CHICAGO—For those who question the strength of the No. 48 team, driver Jimmie Johnson says he’s more confident entering the Chase for the NASCAR Sprint Cup this year than he was last year when he won his sixth championship.
For those who say the No. 48 Chevy lacks speed, Johnson says he has plenty.
In fact, Johnson expects to be one of four drivers racing for the championship under NASCAR’s new playoff format, which will see four drivers eliminated at the end of each three-race round. The four remaining drivers then race at Homestead-Miami Speedway, with the highest finisher winning the championship.
Never mind that Johnson hasn’t won a race since mid-June, when he won at Michigan to score his third victory in a stretch of four events.
“We’ve come through some tracks that historically aren’t very good for us with top-10, top-five runs,” Johnson said Thursday during Chase Media Day at The Murphy. “I feel like we’ve gotten rid of the bad luck, we’re running where we should, we’re getting to the finish line.
“Now we’re coming into probably seven or eight of my best tracks.
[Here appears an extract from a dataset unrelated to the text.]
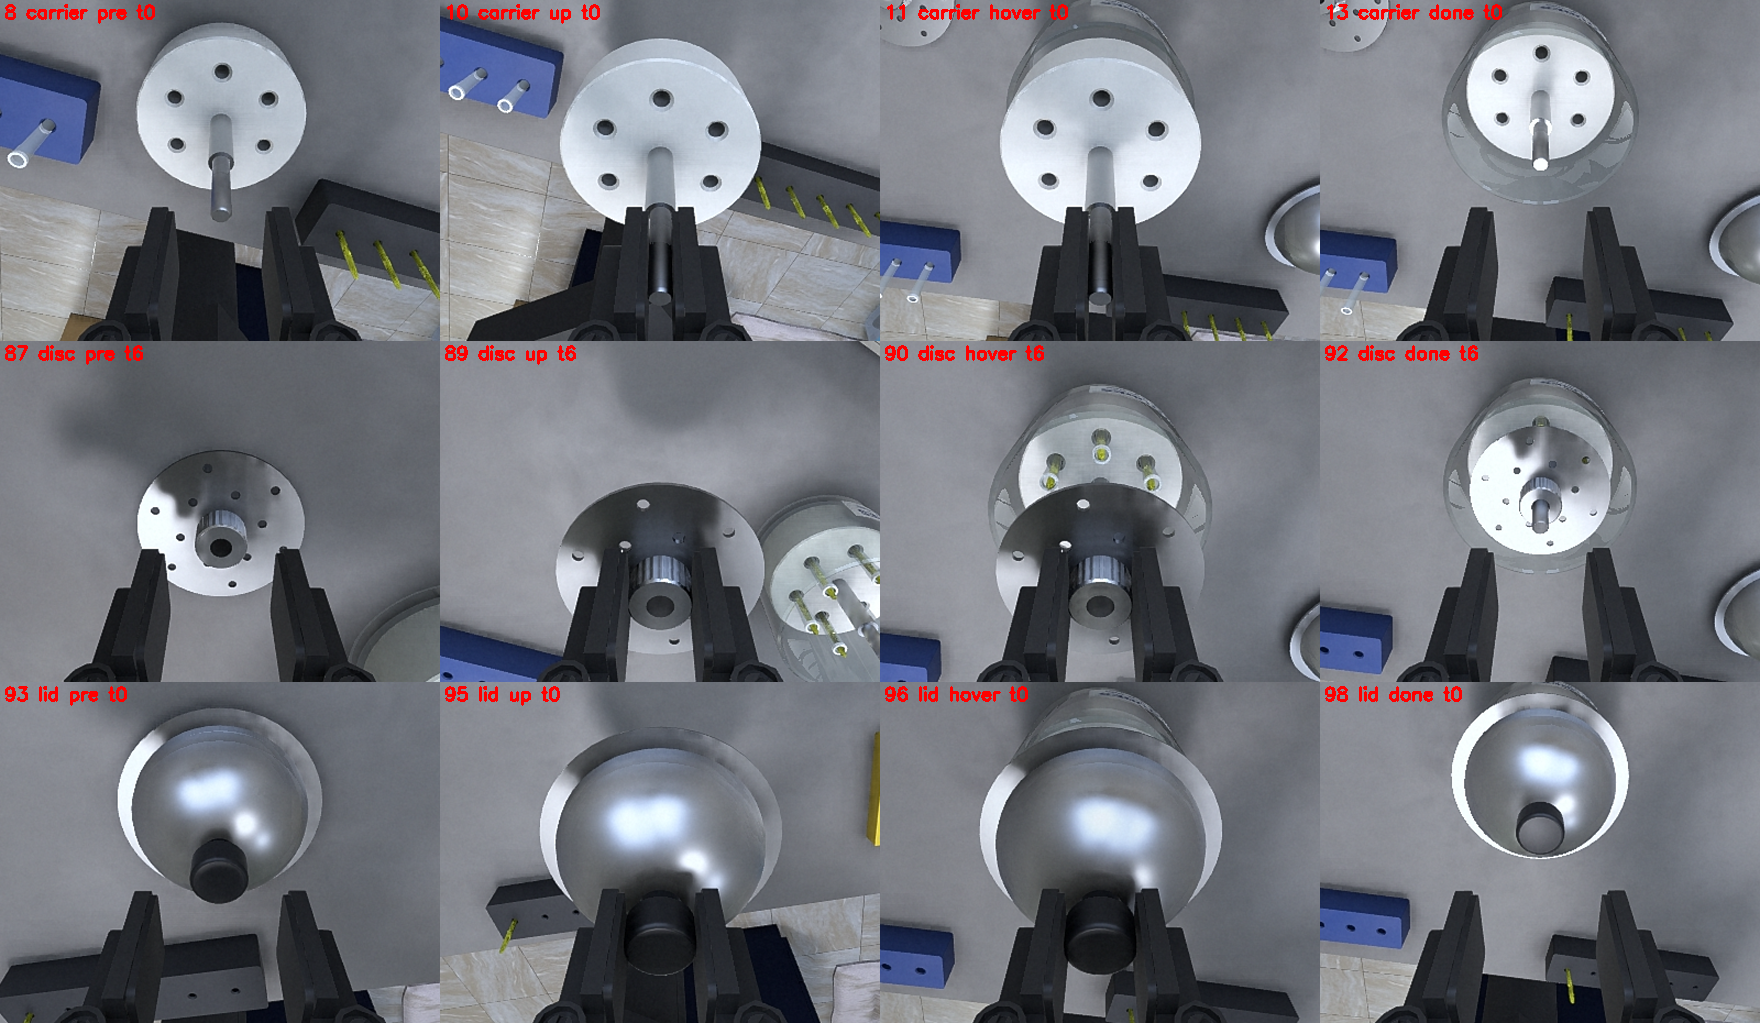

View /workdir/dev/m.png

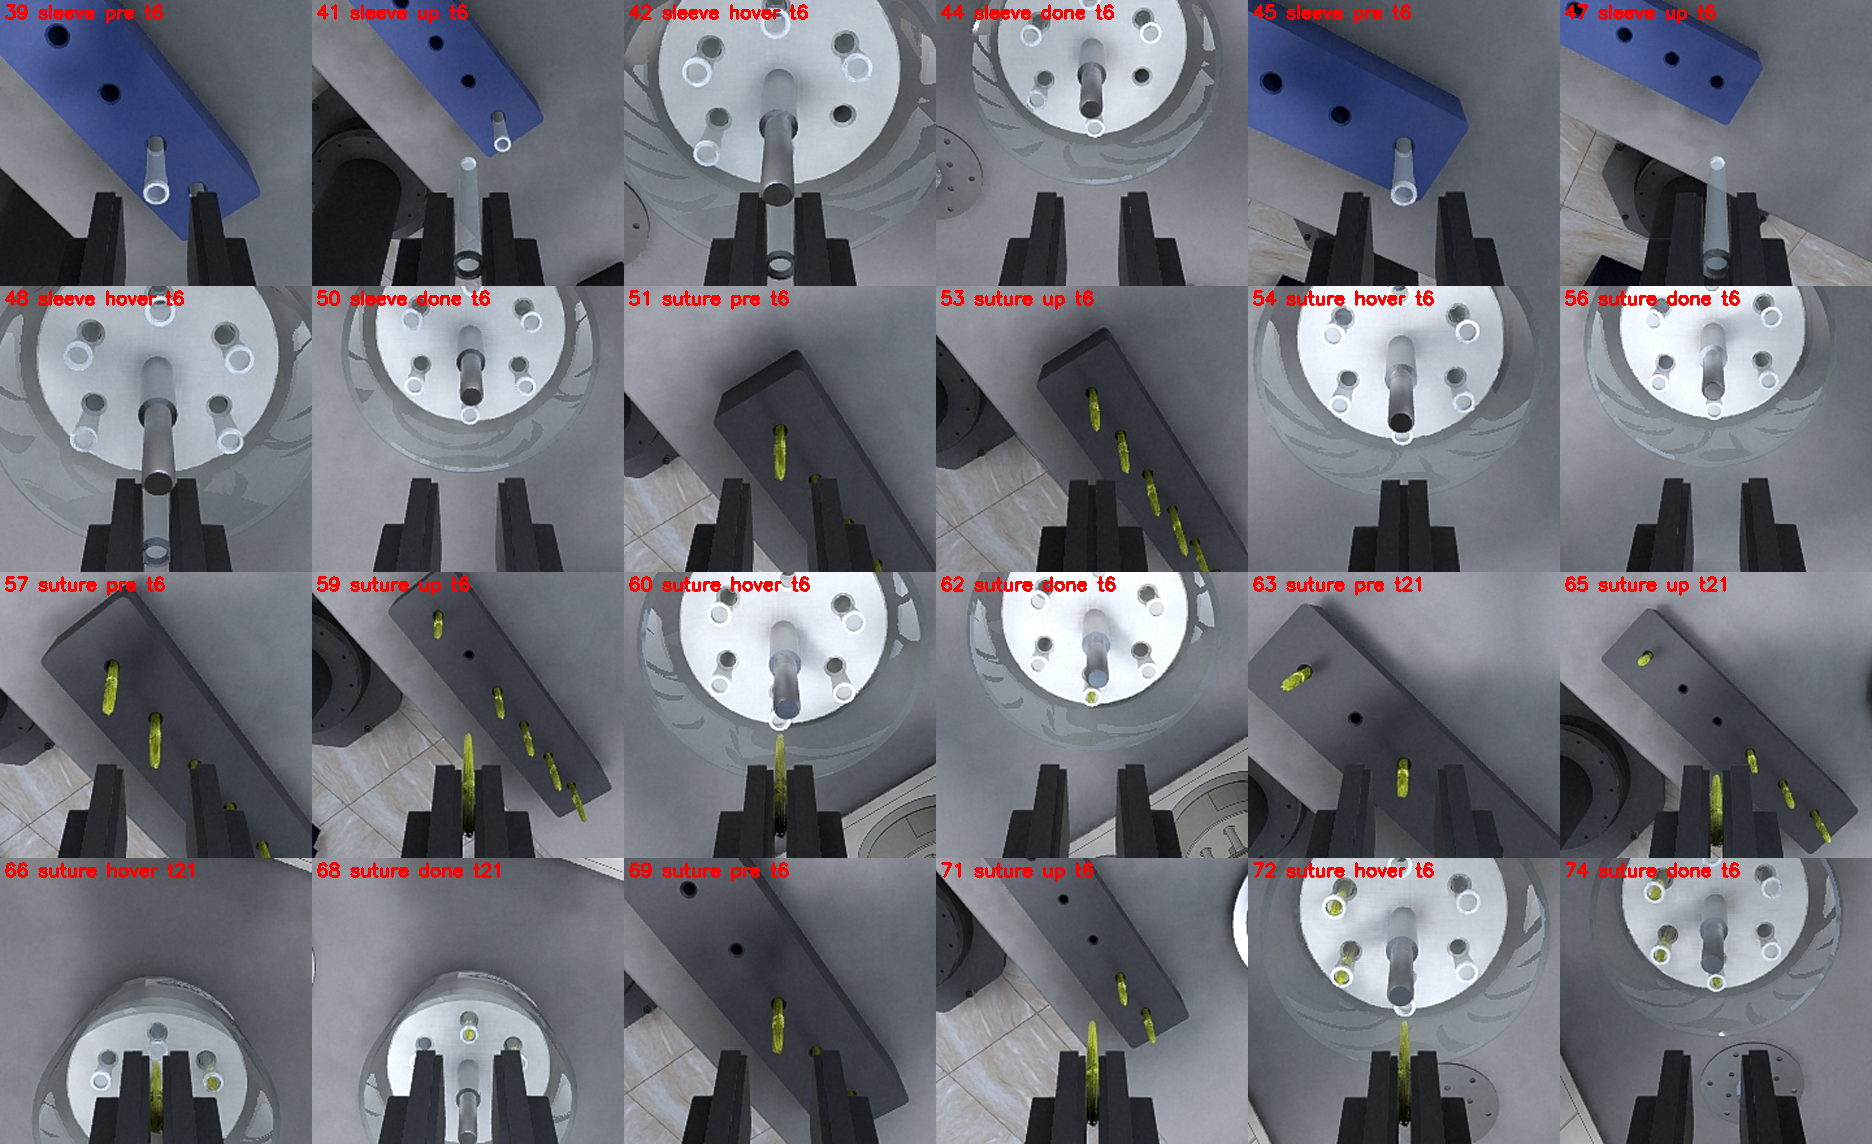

I feel like we’re definitely going in the right direction.”
And does he think the No. 48 Chevrolets have enough speed to keep up with Chase favorites Brad Keselowski, Jeff Gordon and Kevin Harvick?
“I do,” Johnson said emphatically. “Honestly, I feel better about our chances this year, today, than I did last year on this same day. We came off of an embarrassing run at Richmond, we crashed out at Atlanta. We had a lot of things going in the other direction for us last year.
“We’re sitting here with three or four top 10s starting into the Chase, and that’s much better than where we were last year.”
Johnson says his team doesn’t consciously change its approach when the Chase arrives, but he understands why it seems that way.
“It’s not something conscious that we do, but, truthfully, I think we respond well to pressure,” he explained. “And we make good decisions when pressure is put on us. … I understand where the question comes from. I see it. I get it. I can look at the stats and completely understand.
“I just feel like the only logical way to look at it is, when pressure is on us, historically we make good decisions.”